PATIENTS AND METHODS: We retrospectively collected all patients with typical Lenke type 2 AIS who received surgery by one spine surgeon in our hospital from 2010 to 2014. Lateral shoulder balance was assessed utilizing radiographic shoulder height difference (RSH), coracoid height difference (CHD), clavicle-rib intersection difference (CRID), and clavicle angle (CA). Medial shoulder balance was assessed by T1 tilt angle and first rib angle (FRA). Lateral shoulders were considered to be level if the absolute value of RSH was less than 10 millimeters. All patients were divided into two groups as follows: 1) T2 group: UIV of T2 (n=49); and 2) below-T2 group: UIV of T3 (n=24) or T4 (n=6). Patients were assessed before surgery and at final follow-up with a minimum follow-up duration of 24 months.

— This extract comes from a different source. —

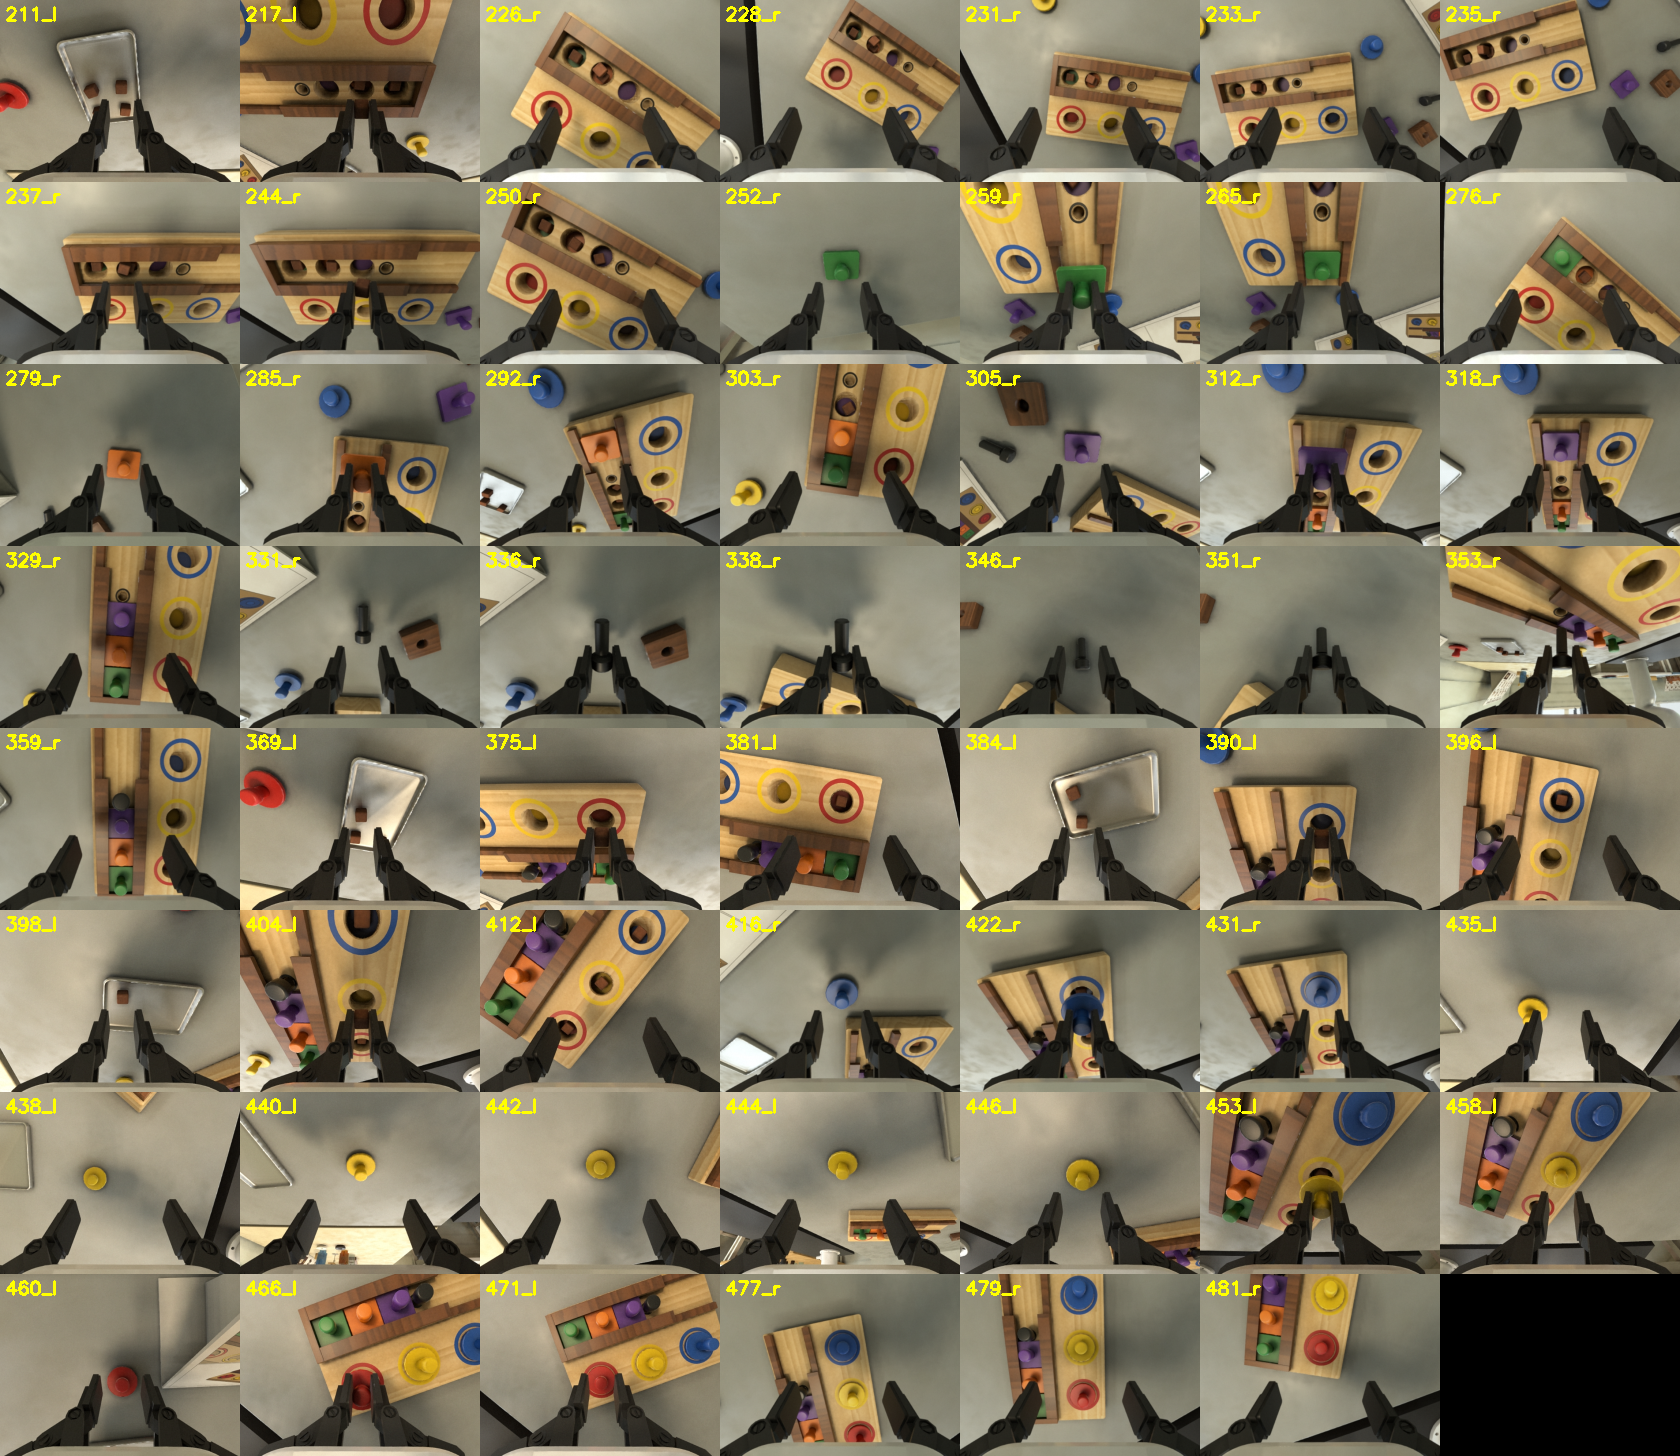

RESULTS: Seventy-nine typical Lenke type 2 AIS patients were identified. Preoperative CHD and CA were significantly associated with postoperative lateral shoulder imbalance (both p=0.045), whereas the UIV level was not significantly associated with it. Both fusing to T2 and to below T2 could improve RSH (p<0.001 and p=0.001, respectively). Fusing to T2 slightly worsened CHD, CRID, and CA at last follow-up (all p<0.001), while fusing to below T2 improved these lateral shoulder balance parameters (p=0.042, p<0.001, and p=0.007, respectively). For medial shoulder balance, fusing to below T2 worsened T1 tilt angle and FRA at last follow-up (p=0.025 and p<0.001, respectively), while fusing to T2 effectively kept these medial shoulder parameters in balance. In addition, for patients with an elevated left border of T1, the T2 group had worse preoperative T1 tilt angle but gained better postoperative T1 tilt angle than the below-T2 group (p<0.001 and p=0.040, respectively).

CONCLUSION: Preoperative lateral shoulder balance, more so than the UIV level, can strongly influence postoperative lateral shoulder balance. Fusing to T2 can only effectively improve medial shoulder balance, not lateral shoulder balance (CHD, CRID, and CA). Moreover, a positive T1 tilt angle is an indicator for fusing to T2 to improve medial shoulder balance.